Le soutien politique devrait contrer les chocs subis par la croissance

Ceci dit, nous prévoyons qu’un nouveau soutien émanant de la politique monétaire en Asie émergente contrebalancera les chocs négatifs sur la croissance. La baisse de taux de 50 points de base (pb) de la Réserve fédérale maintient une importante liquidité en dollar US et apporte une marge de manœuvre en vue d’un nouvel assouplissement monétaire de la part des banques centrales dans toute l’Asie. Nous nous attendons également à des mesures d’apport de liquidités plus ciblées. La Banque Populaire de Chine et la Banque de Corée ont prolongé leur soutien financier en faveur des PME, tandis que la banque centrale de la Malaisie a mis en place divers types de facilités de prêt en faveur des entreprises affectées par l’épidémie.

Nous relevons également un usage croissant de la stimulation budgétaire en réponse à l’épidémie, quoique le soutien budgétaire dans la région devrait être plus différencié. La Chine a annoncé des réductions temporaires de cotisations de sécurité sociale et de TVA pour les PME dans les régions affectées par l’épidémie. La Malaisie a également dévoilé un plan de soutien plus important qu’attendu pour stimuler le revenu disponible et accélérer les projets de petites infrastructures. Singapour et Hong Kong ont lancé des plans de relance économique importants dans leur budget de l’exercice 2020, et un budget supplémentaire exceptionnel (incluant une importante anticipation des dépenses budgétaires) devrait être approuvé en Corée du Sud au T1.

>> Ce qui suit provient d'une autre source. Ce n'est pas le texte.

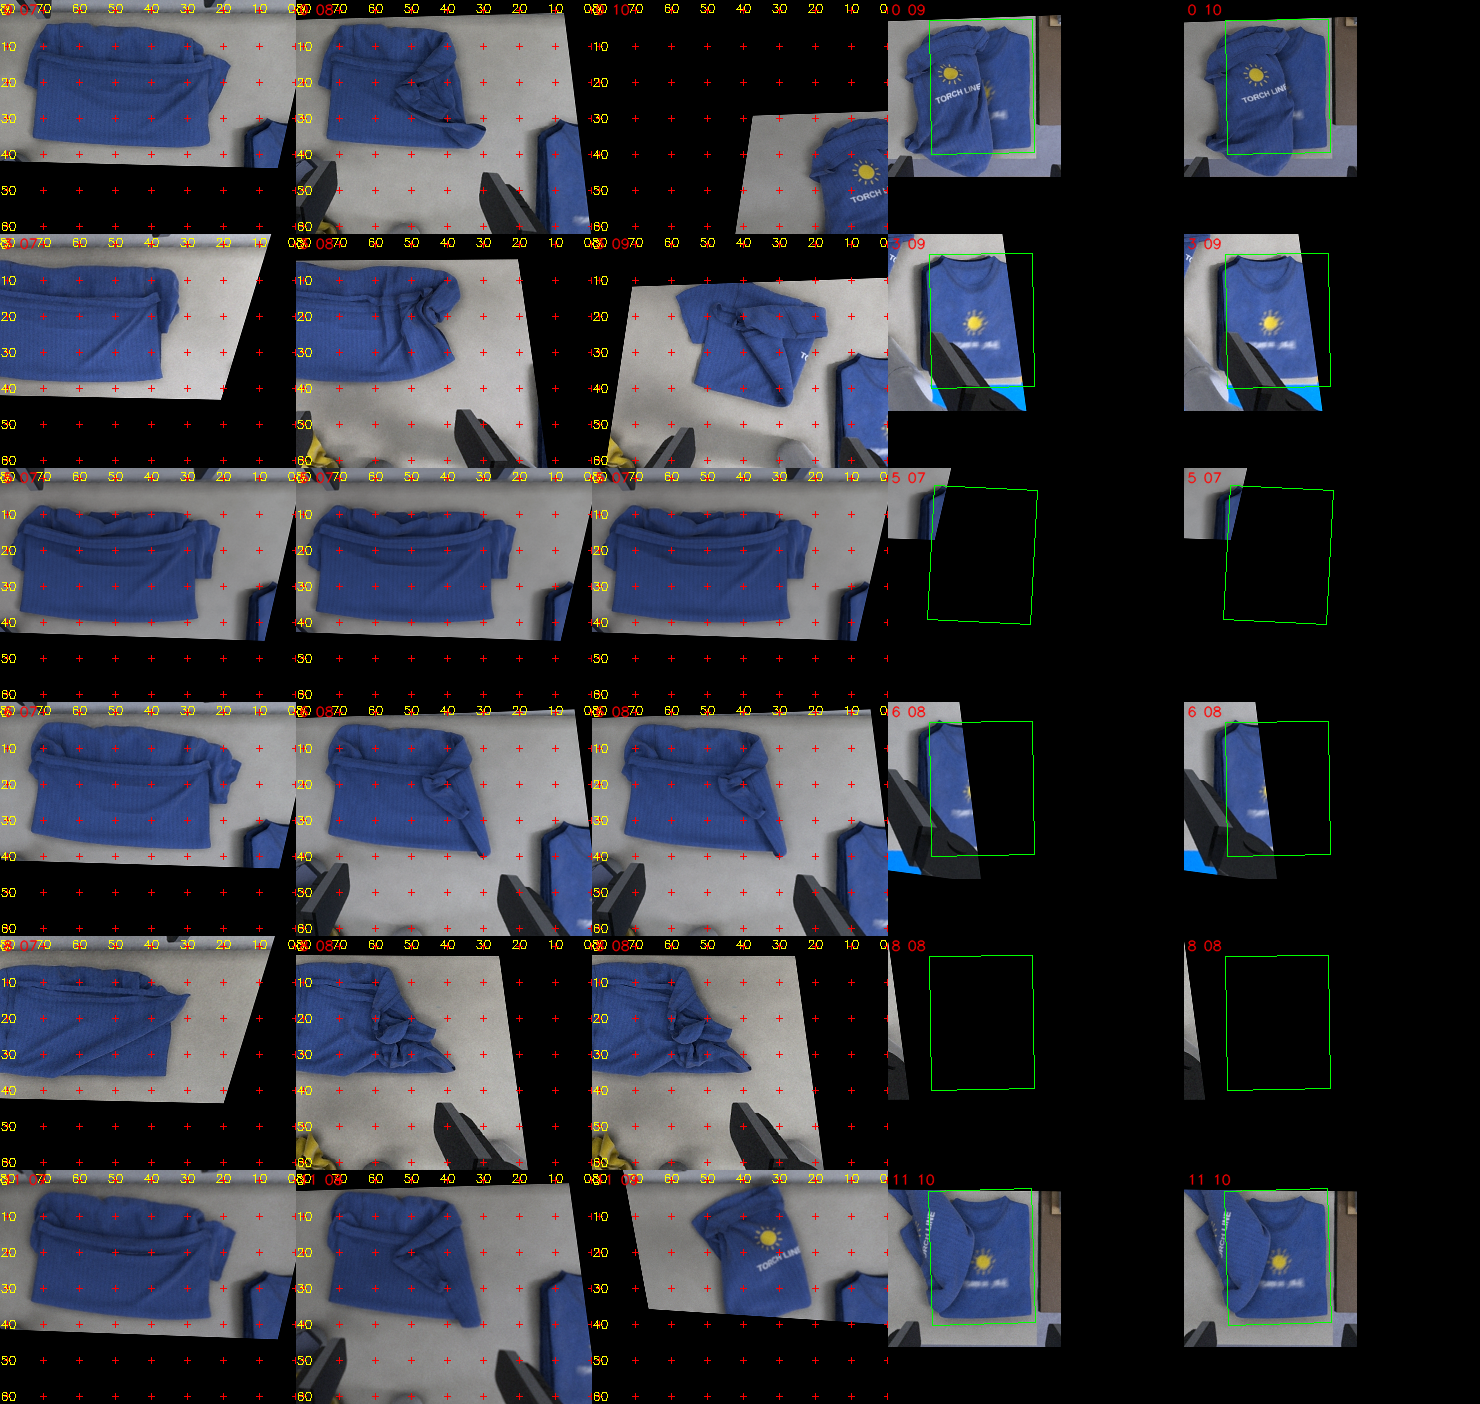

IMPLICATIONS POUR LES CLASSES D’ACTIFS

Notre scénario de base anticipe, après un fort ralentissement au cours du T1, un rétablissement progressif de la croissance en Asie émergente au cours des trimestres suivants, favorisé par une demande et une production précédemment bridées et par des politiques de soutien. Plus largement, celui—ci prévoit que la perturbation économique provoquée par le COVID-19 ne sera pas un signe précurseur de récession aux États-Unis. Nous estimons qu’après un impact au premier semestre 2020 les statistiques économiques, tout comme les bénéfices, se redresseront au second semestre.  Jusqu’à présent, les risques pesant sur nos prévisions sont orientés à la baisse. Si le virus devient une pandémie débordant sur le T2, nous pourrions assister à un recul plus sévère de la demande extérieure et à des perturbations importantes des chaînes logistiques mondiales, exerçant une pression baissière sur la croissance économique mondiale. Plus longtemps durera la propagation de l’épidémie, plus grand sera le risque de trésorerie et de solvabilité pour les petites entreprises. Du fait de la brutalité du mouvement baissier sur les actions et les rendements obligataires, et de notre opinion selon laquelle un soutien politique accru suivra, nous n’interprétons pas cette évolution comme le moment de devenir complètement négatif sur les actifs risqués. De la même façon, nous estimons qu’il est prématuré de renforcer ses risques du fait de la volatilité des données à court terme. Enfin, les évolutions du marché ont une fois de plus démontré la valeur de la couverture que représente la duration dans nos portefeuilles multi-actifs, même avec des niveaux de rendements à première vue peu attrayants.